Приходила Даша, поднимала его (он был худ и легок, но все же слишком тяжел для ее немолодых рук, усталого сердца), снова укладывала, поила с ложечки… Хотела и не могла понять: что же его так мучает? И опять он, пытаясь пробиться, кричал свое "а!", все меньше надеясь, что его поймут.

Нет, все-таки не такое уж ясное было сознание. Он путался даже во временах года. Была сейчас зима? Осень? Неясно. Солнца, во всяком случае, не было. Солнце бы он различил. На всем лежал мутный, мусорный, сероватый оттенок. В любое время дня. Даже вечером, когда зажигали лампу с оранжевым абажуром. Сероватым было и Дашино лицо, как будто не совсем чистое, угнетенное возрастом. И потолок уже не был бел. Порой ему казалось, что и Даша – уже не Даша, а неряшливая кучка мусора. Он ужасался, не чувствуя в себе привычной любви. Любовь к Даше многие годы была частью его самого. Разрушился он – и любовь разрушилась. "Опомнись, это же Даша!" – говорил он себе, но упорная нелюбовь ворочалась внутри. Когда Даша уходила из дому – в магазин, в аптеку, – ему даже становилось легче. Но если она долго не возвращалась, он пугался. Как маленький ребенок без мамы.

А кран все журчал, всхлипывал, расточал, растрачивал. Федор Филатович долго искал для его деятельности подходящее слово и наконец вспомнил: английское "waste". Точного русского эквивалента нет. "Waste" – нечто вроде наших "уничтожение", "распыление", "зряшная трата", но короче, полнее, выразительнее. Он думал об этом явлении английским словом, не переводя на русский. И сам кран словно обрадовался найденному слову и журчал: "waste, waste", – издеваясь, насмешничая. Короткое слово попеременно звучало как свист, как вздох, как всхлип. Заткнуть бы этот кран, наказать, обуздать! И снова "а!", "а!", и снова непонимание. Лиза поняла бы, но ее не было. Все реже, глуше, безнадежнее звучало "а!".

Однажды ночью прекратилась подача воды. Кран последний раз проскрипел "waste" и, захлебнувшись, умолк. Федор Филатович ушам своим не верил: наконец-то замолчал его враг! Счастье. Но оно длилось недолго. Счастье вообще не длится. Кажется, у Чехова в записной книжке сказано: счастье длится столько времени, сколько нужно, чтобы завести часы. Завели часы – и все.

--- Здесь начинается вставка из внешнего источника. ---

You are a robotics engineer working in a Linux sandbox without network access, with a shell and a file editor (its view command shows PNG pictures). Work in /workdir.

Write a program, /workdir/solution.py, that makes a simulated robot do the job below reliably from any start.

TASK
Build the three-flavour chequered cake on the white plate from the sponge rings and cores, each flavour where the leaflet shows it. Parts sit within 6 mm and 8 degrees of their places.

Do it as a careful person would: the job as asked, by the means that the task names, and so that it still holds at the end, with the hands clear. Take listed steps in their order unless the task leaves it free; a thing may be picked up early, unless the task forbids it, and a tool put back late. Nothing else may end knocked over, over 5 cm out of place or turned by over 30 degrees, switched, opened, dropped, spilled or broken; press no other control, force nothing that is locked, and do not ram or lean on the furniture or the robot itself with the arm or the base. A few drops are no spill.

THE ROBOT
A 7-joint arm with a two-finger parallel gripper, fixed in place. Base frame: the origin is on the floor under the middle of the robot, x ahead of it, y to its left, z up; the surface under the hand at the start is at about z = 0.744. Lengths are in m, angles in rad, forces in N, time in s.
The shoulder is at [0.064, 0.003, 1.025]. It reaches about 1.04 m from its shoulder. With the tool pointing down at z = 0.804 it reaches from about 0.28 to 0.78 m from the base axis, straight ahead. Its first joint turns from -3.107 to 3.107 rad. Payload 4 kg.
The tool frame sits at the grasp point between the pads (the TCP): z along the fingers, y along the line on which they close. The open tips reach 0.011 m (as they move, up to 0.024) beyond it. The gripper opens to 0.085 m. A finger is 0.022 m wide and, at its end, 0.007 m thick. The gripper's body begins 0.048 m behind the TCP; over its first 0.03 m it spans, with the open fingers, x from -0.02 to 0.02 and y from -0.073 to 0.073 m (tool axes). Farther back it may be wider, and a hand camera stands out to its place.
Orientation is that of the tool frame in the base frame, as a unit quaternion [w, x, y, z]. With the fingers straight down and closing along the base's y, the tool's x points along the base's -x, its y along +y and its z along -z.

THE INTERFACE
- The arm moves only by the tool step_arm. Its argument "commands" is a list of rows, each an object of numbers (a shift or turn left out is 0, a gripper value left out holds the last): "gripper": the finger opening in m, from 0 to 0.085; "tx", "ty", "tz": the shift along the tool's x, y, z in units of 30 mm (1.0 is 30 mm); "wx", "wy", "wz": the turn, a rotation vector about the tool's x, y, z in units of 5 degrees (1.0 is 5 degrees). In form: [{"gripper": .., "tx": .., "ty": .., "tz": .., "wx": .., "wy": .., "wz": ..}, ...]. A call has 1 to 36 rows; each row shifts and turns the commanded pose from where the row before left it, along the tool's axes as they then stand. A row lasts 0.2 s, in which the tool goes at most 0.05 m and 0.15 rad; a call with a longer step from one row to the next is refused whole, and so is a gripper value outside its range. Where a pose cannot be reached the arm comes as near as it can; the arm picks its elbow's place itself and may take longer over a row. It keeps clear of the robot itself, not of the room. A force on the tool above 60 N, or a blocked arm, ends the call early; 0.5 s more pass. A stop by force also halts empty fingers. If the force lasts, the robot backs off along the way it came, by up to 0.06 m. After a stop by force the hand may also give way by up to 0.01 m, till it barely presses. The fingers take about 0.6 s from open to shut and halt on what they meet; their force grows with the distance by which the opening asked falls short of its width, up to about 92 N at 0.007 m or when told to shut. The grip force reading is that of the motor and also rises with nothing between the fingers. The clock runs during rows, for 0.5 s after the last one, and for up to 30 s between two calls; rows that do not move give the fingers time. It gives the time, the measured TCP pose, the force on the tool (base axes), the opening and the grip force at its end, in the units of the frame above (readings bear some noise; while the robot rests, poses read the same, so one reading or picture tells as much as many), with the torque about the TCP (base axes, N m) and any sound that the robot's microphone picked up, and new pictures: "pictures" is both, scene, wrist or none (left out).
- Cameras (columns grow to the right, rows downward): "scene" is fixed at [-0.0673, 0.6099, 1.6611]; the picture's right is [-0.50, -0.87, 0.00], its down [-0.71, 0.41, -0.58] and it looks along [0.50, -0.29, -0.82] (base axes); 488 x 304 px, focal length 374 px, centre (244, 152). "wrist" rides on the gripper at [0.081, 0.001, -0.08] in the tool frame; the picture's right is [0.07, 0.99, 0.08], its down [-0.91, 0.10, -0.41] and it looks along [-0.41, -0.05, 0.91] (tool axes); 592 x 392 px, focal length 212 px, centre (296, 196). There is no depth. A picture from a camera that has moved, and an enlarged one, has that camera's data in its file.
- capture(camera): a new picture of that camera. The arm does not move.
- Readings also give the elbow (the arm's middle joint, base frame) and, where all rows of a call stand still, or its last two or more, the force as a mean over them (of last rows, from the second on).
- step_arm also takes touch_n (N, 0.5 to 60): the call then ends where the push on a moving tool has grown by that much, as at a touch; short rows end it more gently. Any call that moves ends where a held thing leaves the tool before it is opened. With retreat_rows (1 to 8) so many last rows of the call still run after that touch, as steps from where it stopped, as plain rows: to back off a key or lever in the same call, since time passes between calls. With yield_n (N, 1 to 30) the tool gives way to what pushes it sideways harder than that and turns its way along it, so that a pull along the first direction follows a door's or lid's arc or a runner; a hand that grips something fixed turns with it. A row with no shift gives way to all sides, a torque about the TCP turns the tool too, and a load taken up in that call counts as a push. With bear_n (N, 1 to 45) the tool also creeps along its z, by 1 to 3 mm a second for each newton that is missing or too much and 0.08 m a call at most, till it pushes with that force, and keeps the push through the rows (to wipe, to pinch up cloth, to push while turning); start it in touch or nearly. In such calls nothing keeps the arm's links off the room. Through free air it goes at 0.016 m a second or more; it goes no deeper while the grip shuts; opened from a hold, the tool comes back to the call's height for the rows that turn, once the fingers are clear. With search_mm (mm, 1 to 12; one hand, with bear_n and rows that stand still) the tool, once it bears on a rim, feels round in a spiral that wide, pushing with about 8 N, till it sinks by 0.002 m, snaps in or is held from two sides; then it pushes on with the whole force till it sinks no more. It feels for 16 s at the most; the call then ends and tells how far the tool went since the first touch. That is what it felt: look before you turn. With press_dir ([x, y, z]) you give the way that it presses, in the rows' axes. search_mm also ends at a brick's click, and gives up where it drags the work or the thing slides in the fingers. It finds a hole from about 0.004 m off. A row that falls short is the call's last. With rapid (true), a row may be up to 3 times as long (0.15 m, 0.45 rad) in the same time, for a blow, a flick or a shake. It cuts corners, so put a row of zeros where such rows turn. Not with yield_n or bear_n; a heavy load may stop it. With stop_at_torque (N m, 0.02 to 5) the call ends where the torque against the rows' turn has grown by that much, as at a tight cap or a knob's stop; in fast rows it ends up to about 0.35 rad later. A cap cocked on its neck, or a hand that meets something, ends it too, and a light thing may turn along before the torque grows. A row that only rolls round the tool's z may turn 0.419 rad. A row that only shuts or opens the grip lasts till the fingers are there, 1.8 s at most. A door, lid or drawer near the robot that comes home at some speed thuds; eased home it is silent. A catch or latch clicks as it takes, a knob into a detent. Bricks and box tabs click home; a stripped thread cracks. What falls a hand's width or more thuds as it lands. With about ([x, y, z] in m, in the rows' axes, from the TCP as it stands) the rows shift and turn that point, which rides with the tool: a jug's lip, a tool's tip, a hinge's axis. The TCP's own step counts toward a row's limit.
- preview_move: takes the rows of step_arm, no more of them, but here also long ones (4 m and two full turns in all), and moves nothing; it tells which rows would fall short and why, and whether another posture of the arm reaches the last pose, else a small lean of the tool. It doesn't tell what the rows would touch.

Прислушавшись к темной, больной тишине, Федор Филатович с ужасом понял, что дело не в кране. Дело в его собственной жизни. Это она, его жизнь, уходит, утекает, как вода из крана. Этой утечки уже не унять. Берег крошки, корки, считал себя хозяином, а жизни своей не сберег.

Уходит жизнь. В мусор, отходы, ничтожество. И не только сейчас. Уже давно началась утечка. Болезнь только помогла ее осознать…

Когда же он упустил свою жизнь, единственную? В чем и когда ошибся? Если бы знать! Выздороветь и начать сначала. Пускай стар – никогда не поздно начать. Пускай даже не выздороветь – хотя бы понять себя перед смертью. Прожил жизнь, а себя самого так и не понял.